Building Real-Time Web Apps With WebSockets
A practical guide to WebSocket architecture for production applications — connection management, reconnection strategies, and scaling considerations.
WebSockets unlock a class of user experiences that polling can’t match — live dashboards, collaborative editing, real-time notifications, chat. We’ve built WebSocket-powered features in chat platforms, venue management systems, and scheduling tools. Here’s what the production experience teaches you.
The Connection Lifecycle
A WebSocket connection isn’t a request — it’s a persistent session. You need to think about it as infrastructure, not a transaction.
When you open a WebSocket connection:
- HTTP handshake upgrades to WS protocol
- A persistent TCP connection is maintained
- Either party can send frames at any time
- Either party can close the connection
The naive assumption is that connections stay open indefinitely. In practice, mobile devices sleep, browsers throttle background tabs, proxies impose timeouts, and networks blip. Plan for disconnections from day one.
Client-Side Reconnection
class ReconnectingWebSocket {
constructor(url) {
this.url = url;
this.reconnectDelay = 1000;
this.maxDelay = 30000;
this.connect();
}
connect() {
this.ws = new WebSocket(this.url);
this.ws.onopen = () => {
this.reconnectDelay = 1000; // reset backoff on success
this.onConnect?.();
};
this.ws.onclose = () => this.scheduleReconnect();
this.ws.onerror = () => this.ws.close();
this.ws.onmessage = (e) => this.onMessage?.(JSON.parse(e.data));
}
scheduleReconnect() {
setTimeout(() => this.connect(), this.reconnectDelay);
this.reconnectDelay = Math.min(this.reconnectDelay * 2, this.maxDelay);
}
}
Exponential backoff prevents thundering herd reconnections when a server restarts. Every client reconnecting simultaneously is the last thing a recovering server needs.
Server-Side Connection Management
Every open connection consumes server memory. At scale, this matters. A Node.js process can handle thousands of concurrent WebSocket connections, but you need to track them and clean them up when they close.
The pattern we use: maintain a Map of connections keyed by user or session ID. When a connection closes (for any reason), remove it from the map.
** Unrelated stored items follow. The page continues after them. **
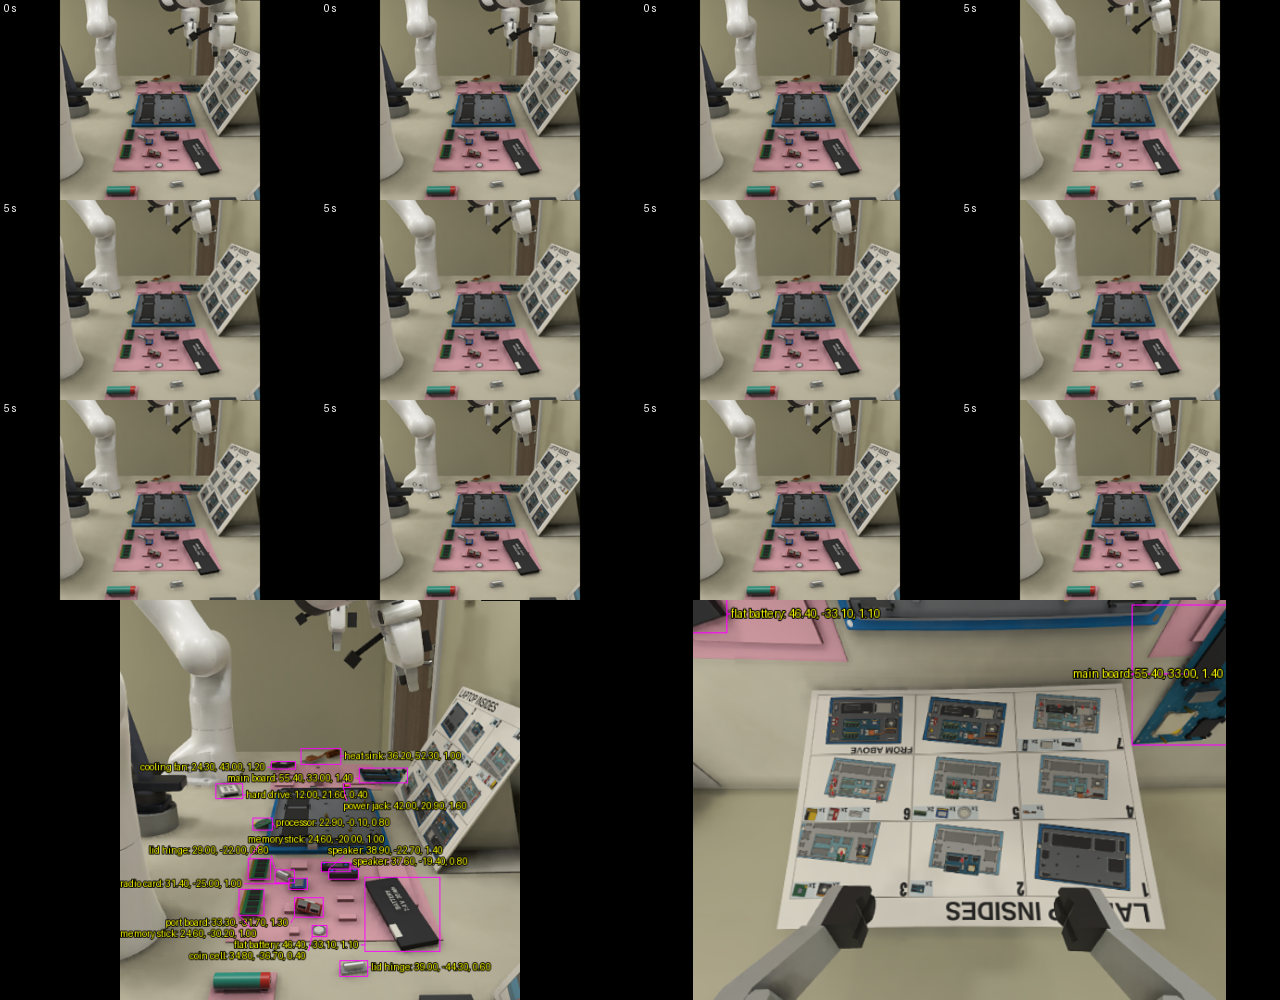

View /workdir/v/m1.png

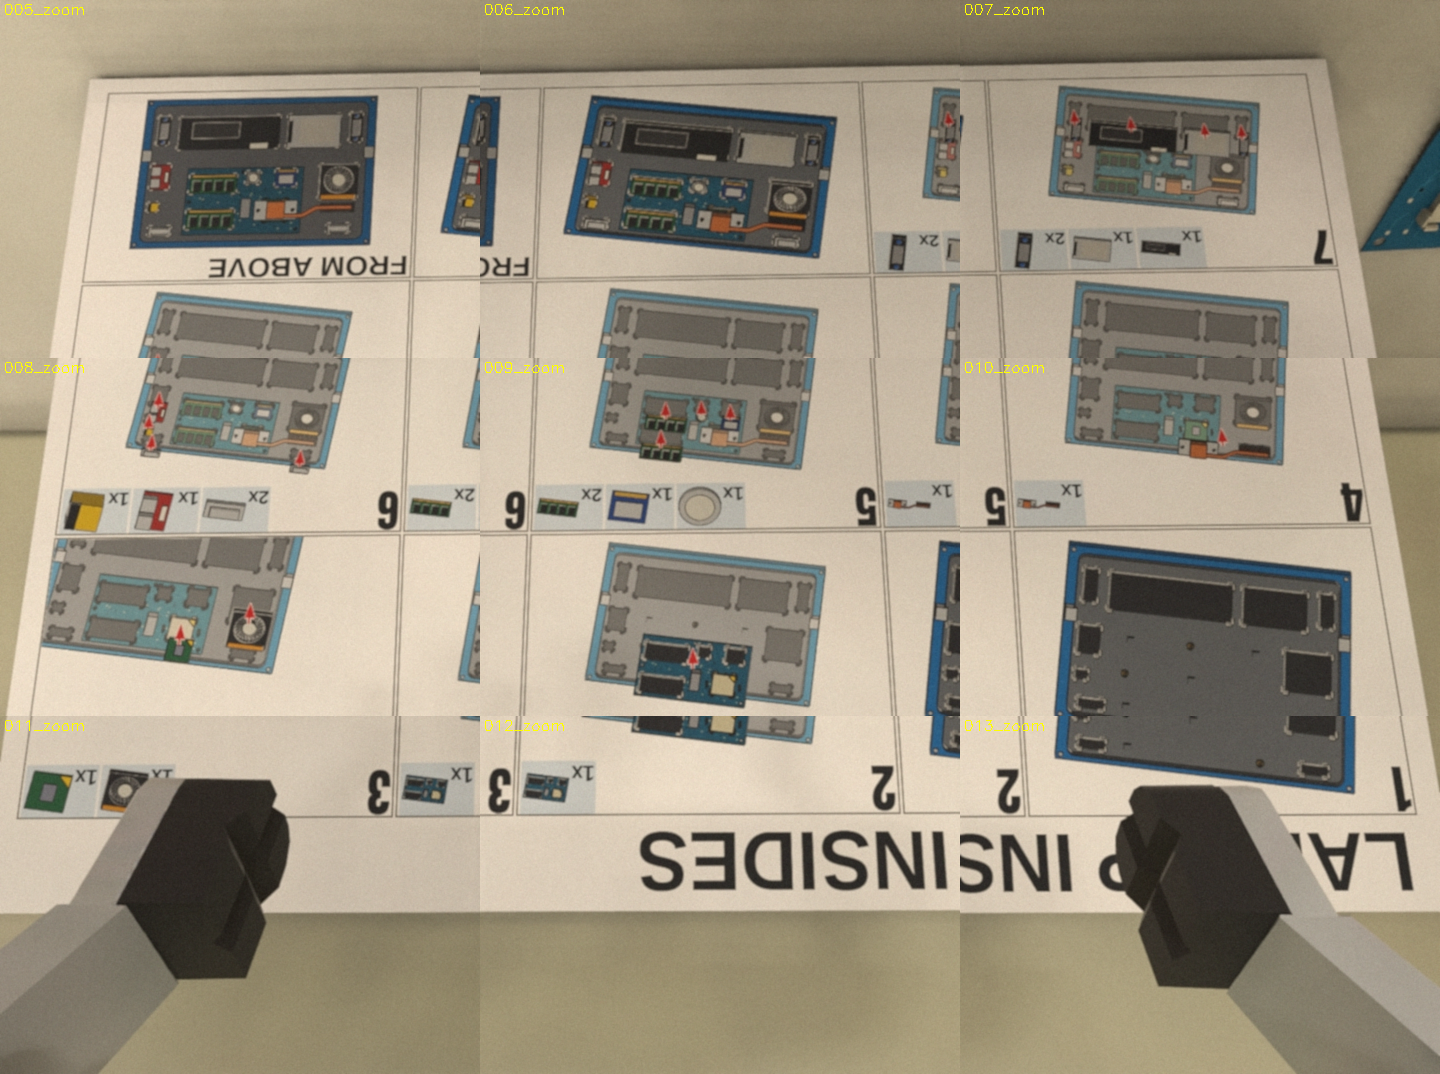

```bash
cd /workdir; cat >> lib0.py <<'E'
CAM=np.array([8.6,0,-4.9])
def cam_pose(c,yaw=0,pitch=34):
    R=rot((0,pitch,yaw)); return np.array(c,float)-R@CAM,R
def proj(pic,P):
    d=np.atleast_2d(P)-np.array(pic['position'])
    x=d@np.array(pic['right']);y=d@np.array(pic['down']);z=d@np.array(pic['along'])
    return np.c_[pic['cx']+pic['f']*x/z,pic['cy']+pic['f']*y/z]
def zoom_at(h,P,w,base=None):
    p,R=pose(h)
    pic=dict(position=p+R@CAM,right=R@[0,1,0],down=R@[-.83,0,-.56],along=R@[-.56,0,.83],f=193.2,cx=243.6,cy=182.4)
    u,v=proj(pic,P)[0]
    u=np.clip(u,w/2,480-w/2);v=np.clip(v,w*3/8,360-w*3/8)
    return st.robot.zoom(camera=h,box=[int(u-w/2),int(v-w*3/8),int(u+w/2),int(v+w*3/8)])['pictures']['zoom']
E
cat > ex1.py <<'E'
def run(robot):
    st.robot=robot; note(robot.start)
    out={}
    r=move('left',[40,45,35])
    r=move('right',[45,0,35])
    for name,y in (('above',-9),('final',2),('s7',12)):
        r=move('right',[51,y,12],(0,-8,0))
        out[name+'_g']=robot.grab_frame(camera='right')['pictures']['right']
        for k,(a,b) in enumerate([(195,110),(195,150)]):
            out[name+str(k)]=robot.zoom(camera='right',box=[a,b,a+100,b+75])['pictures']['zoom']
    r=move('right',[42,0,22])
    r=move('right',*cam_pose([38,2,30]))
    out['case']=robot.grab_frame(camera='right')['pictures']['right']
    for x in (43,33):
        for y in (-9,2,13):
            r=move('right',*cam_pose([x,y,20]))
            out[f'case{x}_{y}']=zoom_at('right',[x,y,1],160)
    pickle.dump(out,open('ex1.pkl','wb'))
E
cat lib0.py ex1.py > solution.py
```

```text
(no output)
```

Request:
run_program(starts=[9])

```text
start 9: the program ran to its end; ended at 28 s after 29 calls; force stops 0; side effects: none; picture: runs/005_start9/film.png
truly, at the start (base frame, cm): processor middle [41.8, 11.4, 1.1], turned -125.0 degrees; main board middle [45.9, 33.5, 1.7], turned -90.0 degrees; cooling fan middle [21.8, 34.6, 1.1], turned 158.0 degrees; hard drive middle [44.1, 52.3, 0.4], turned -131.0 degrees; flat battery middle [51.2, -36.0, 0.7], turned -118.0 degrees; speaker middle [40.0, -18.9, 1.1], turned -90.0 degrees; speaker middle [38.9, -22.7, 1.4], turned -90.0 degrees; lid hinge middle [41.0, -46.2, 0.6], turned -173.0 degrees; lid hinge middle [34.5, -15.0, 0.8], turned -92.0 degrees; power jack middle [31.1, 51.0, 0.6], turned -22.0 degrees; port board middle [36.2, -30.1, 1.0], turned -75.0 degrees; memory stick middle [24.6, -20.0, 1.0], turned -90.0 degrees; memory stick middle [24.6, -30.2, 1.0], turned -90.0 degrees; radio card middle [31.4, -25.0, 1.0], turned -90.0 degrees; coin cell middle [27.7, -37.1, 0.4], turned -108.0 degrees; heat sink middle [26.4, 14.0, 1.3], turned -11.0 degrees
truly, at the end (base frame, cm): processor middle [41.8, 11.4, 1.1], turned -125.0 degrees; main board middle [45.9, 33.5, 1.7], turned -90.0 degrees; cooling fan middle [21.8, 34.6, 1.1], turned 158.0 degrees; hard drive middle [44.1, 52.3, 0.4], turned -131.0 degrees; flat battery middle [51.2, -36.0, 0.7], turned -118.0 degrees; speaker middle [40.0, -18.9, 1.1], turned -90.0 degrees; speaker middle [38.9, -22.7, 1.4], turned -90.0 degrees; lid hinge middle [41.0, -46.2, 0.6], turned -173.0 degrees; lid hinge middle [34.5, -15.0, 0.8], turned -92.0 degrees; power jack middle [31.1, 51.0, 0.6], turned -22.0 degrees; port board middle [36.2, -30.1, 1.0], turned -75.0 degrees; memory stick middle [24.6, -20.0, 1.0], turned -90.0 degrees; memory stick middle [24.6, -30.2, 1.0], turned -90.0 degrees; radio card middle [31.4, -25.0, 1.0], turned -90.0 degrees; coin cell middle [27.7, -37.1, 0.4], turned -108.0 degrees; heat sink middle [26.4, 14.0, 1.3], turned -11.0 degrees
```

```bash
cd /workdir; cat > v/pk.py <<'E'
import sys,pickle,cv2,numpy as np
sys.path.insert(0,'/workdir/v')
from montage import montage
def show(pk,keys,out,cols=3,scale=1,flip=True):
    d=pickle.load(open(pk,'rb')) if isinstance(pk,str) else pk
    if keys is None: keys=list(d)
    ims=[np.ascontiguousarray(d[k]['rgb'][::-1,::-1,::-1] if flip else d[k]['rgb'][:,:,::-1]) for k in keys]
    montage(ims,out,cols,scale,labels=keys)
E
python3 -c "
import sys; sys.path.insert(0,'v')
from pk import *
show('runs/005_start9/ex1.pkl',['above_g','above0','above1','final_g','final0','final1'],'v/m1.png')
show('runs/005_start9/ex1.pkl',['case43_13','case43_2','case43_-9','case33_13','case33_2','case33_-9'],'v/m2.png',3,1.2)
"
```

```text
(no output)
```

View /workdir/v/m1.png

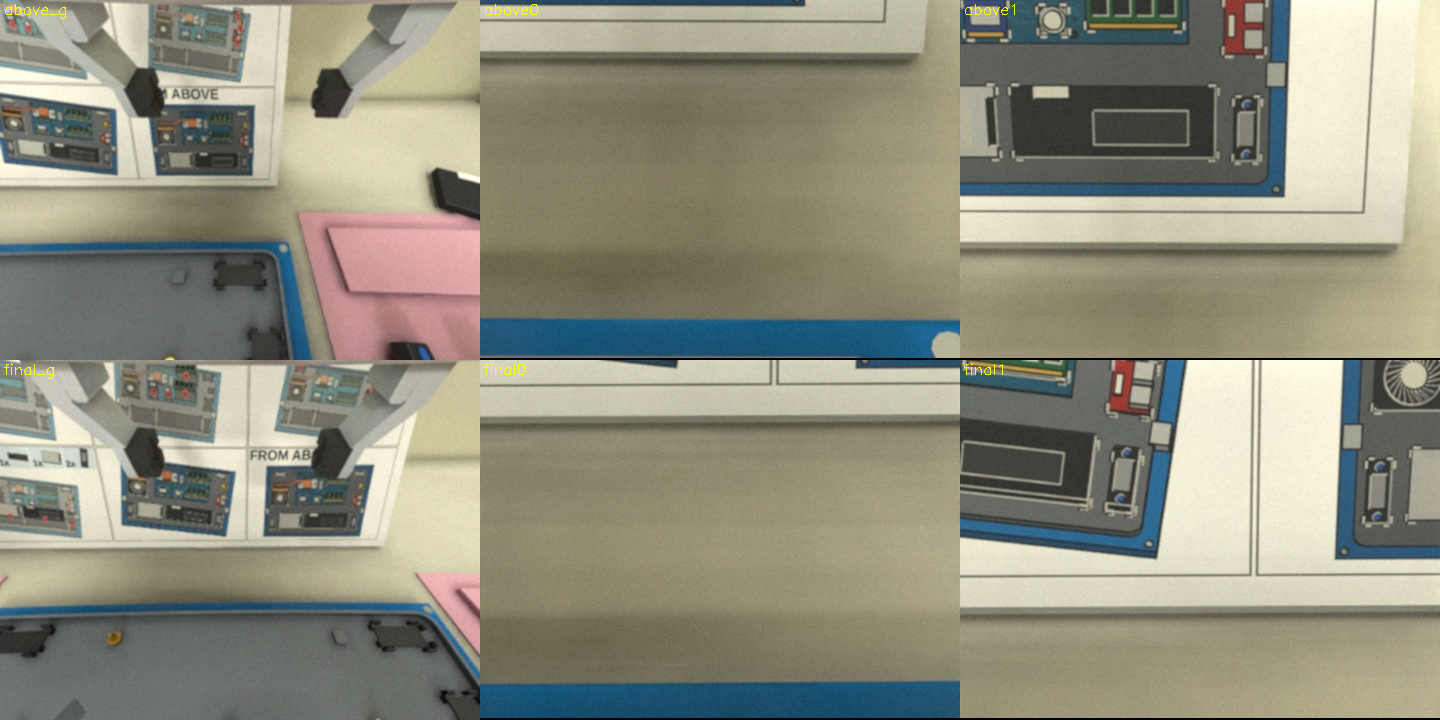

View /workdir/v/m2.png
This enables server-initiated messages: “send an update to user 123.”
Message Protocol Design
Define a typed message protocol early. Ad-hoc string messages become unmaintainable quickly.
type WSMessage =
| { type: 'reservation:created'; payload: Reservation }
| { type: 'reservation:updated'; payload: Partial<Reservation> }
| { type: 'table:status_changed'; payload: { tableId: string; status: TableStatus } }
| { type: 'ping'; payload: null };
A discriminated union gives you exhaustive type checking in handlers. Add a message schema validation step before dispatching — malformed messages from buggy clients shouldn’t crash your handler.
Scaling Beyond One Server
WebSockets are sticky — a connection lives on one server process. When you scale horizontally, a message for user A (connected to server 1) might be triggered by an event on server 2. The standard solution: a pub/sub layer (Redis Pub/Sub, or a managed service) that all server processes subscribe to.
Server 2 publishes the event to Redis. All servers receive it. Server 1 finds the connection for user A and delivers it. Clean separation between event publication and delivery.
This architecture handles horizontal scaling cleanly and keeps your WebSocket servers stateless with respect to business logic.